Obama Positions White House for Sestak Win, Sort Of

Anthony Ventre
President Obama's political hedge fund has placed bets in both directions regarding Pennsylvania's primary race today. The race is neck and neck, but Sestak is a point or two up. The political version of "calls" and "puts" has Obama "endorsing" Specter, but not taking time out of his busy schedule for a Pennsylvania visit. The best thing the president could manage yesterday was a Pennsylvania fly-over on Air Force One on his way to Youngstown, Ohio.

No one has yet asked Robert Gibbs if Obama was waving to Pennsylvania from the air or whether he was waving "buh-bye" to the 30 year Senator. Senator Specter was lured on to the Obama Health Care Steamroller by promises of support in today's primary. Specter's vote was much needed by Speaker Pelosi and the White House, because the magic number was 60. Without Specter, the House wouldn't have been able to adopt and redress the Senate version of the health care bill-a process termed "reconciliation."

Arlen Specter is widely regarded as a traitor among Republicans, particularly since his votes for most of the last 30 years have been along GOP party lines. Democrats don't trust him a great deal for that reason, and independents have tired of Obama's Chicago inspired politics. Obama believes that the ends justifies the means, obviously, and the "means" for the health care bill passage was to get a Republican to flip. The President may be having a good chuckle over Specter's gullibility, but few are likely to sympathize with Specter. The chorus, from all sides, seems to be "caveat emptor" and if a Mr. Jones like Arlen Specter didn't see it coming, well, too bad.

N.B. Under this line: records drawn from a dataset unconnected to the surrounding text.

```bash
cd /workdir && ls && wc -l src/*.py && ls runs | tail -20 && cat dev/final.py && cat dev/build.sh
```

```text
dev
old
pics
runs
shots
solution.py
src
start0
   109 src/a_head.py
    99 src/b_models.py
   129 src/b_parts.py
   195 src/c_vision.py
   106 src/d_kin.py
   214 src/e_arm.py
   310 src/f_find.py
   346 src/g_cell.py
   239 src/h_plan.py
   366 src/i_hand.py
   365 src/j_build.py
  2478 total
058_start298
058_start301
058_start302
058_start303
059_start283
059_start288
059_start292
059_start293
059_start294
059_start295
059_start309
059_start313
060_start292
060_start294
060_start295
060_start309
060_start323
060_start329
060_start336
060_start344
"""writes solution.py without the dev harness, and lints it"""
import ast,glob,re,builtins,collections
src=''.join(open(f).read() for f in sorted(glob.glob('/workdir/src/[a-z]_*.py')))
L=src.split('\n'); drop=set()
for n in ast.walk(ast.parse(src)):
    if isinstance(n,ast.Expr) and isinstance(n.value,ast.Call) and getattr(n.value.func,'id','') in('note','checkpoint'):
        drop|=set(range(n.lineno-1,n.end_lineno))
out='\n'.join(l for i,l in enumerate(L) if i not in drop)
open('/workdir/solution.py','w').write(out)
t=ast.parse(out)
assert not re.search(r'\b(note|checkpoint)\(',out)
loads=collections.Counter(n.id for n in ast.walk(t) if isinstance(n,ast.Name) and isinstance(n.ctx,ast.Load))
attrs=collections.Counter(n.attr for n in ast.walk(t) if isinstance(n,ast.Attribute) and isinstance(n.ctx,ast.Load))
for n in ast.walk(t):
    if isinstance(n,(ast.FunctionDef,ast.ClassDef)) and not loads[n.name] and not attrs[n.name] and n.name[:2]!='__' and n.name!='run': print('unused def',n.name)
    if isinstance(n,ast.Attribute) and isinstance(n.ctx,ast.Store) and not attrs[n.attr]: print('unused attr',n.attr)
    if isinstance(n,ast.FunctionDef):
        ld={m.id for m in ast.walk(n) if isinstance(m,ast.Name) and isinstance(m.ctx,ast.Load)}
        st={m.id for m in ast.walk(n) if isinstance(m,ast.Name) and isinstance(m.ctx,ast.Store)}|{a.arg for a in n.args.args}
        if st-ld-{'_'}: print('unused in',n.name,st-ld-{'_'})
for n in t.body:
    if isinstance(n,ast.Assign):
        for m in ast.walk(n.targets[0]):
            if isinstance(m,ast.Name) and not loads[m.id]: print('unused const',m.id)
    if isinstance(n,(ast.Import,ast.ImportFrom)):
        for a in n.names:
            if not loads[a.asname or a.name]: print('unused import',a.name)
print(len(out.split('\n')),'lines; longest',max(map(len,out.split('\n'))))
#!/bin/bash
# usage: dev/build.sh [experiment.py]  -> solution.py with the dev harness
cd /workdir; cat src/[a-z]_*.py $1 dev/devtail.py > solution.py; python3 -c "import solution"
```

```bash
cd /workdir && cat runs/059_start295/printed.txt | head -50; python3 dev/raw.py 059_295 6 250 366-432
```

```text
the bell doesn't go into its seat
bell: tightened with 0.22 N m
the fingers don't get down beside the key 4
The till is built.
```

Mr. Obama is an equal opportunity opportunist, for that matter. While running for office in Chicago, he knocked off a black female politician by challenging the signatures on her nominating position. Obama also aced out former Black Panther Party member Bobby Rush, in a House race centered on Chicago's South Side. Bobby Rush was the reigning superstar of Chicago's South Side, but his campaign was derailed when his son was murdered. Obama nodded deferentially to Rush's misfortune and pressed on with his campaign to unseat Rush.

Cultivating moneyed and connected white liberals, and aided by Bill Clinton, the Obama campaign launched a political narrative that played outside the narrow Chicago community scene. According to a 2007 New York Times article about the 2000 race, Obama played off white fears of a former "black militant" versus a depiction of himself as the quiet, thoughtful, and temperate Harvard professor of constitutional law. Obama's method of deposal of Bobby Rush didn't play well in Chicago, though, and that's one of the reasons Obama had to cement his bonds with Reverend Wright's South Side church.

This history is not unknown by the Sestak campaign, though it has been understandably underplayed-at least until after the election. Philadelphia veteran reporter Larry Kane believes that the job offer Sestak received from the White House to get him to drop out of the Senate race was that of Secretary of the Navy. So far, Sestak's only confirmed that there was a job offer from the White House, unwilling to describe whatever happened in detail. Sestak's in a precarious position, but so is the White House, since California House Reform Committee Darrell Issa has called for an investigation of the job offer, a potential felony under current federal election law.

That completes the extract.